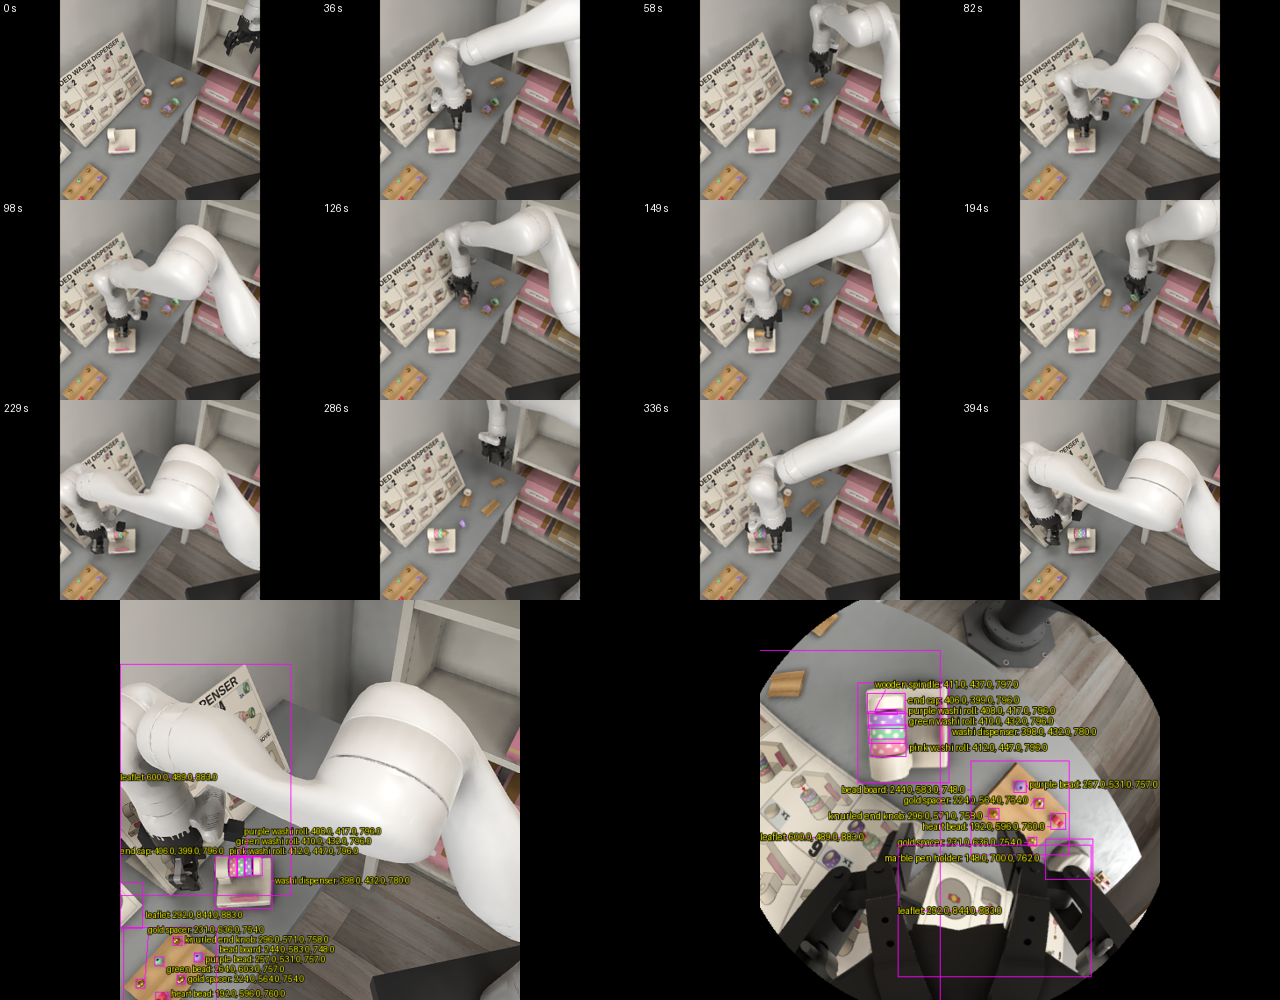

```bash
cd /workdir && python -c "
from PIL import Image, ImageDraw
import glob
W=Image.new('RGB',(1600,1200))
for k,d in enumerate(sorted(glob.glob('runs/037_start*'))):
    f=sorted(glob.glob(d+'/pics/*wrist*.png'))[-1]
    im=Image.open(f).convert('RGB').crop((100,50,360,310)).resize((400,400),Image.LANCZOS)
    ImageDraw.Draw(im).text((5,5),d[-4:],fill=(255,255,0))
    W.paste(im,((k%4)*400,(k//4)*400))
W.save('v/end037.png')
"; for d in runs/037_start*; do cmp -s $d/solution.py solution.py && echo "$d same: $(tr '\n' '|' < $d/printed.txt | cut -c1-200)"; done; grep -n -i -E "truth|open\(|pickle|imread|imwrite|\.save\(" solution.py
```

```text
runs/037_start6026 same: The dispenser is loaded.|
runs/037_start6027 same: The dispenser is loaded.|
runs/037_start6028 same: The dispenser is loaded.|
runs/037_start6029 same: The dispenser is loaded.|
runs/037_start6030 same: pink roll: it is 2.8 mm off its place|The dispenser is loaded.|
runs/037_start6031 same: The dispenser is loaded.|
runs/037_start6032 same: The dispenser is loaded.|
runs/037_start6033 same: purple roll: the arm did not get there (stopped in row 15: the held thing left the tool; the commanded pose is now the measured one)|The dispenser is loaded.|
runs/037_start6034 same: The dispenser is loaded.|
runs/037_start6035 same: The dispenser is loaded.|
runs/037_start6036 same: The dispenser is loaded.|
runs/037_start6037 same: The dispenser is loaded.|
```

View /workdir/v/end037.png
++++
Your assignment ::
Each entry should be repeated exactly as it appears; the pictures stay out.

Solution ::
```bash
cd /workdir && python -c "
from PIL import Image, ImageDraw
import glob
W=Image.new('RGB',(1600,1200))
for k,d in enumerate(sorted(glob.glob('runs/037_start*'))):
    f=sorted(glob.glob(d+'/pics/*wrist*.png'))[-1]
    im=Image.open(f).convert('RGB').crop((100,50,360,310)).resize((400,400),Image.LANCZOS)
    ImageDraw.Draw(im).text((5,5),d[-4:],fill=(255,255,0))
    W.paste(im,((k%4)*400,(k//4)*400))
W.save('v/end037.png')
"; for d in runs/037_start*; do cmp -s $d/solution.py solution.py && echo "$d same: $(tr '\n' '|' < $d/printed.txt | cut -c1-200)"; done; grep -n -i -E "truth|open\(|pickle|imread|imwrite|\.save\(" solution.py
```

```text
runs/037_start6026 same: The dispenser is loaded.|
runs/037_start6027 same: The dispenser is loaded.|
runs/037_start6028 same: The dispenser is loaded.|
runs/037_start6029 same: The dispenser is loaded.|
runs/037_start6030 same: pink roll: it is 2.8 mm off its place|The dispenser is loaded.|
runs/037_start6031 same: The dispenser is loaded.|
runs/037_start6032 same: The dispenser is loaded.|
runs/037_start6033 same: purple roll: the arm did not get there (stopped in row 15: the held thing left the tool; the commanded pose is now the measured one)|The dispenser is loaded.|
runs/037_start6034 same: The dispenser is loaded.|
runs/037_start6035 same: The dispenser is loaded.|
runs/037_start6036 same: The dispenser is loaded.|
runs/037_start6037 same: The dispenser is loaded.|
```

View /workdir/v/end037.png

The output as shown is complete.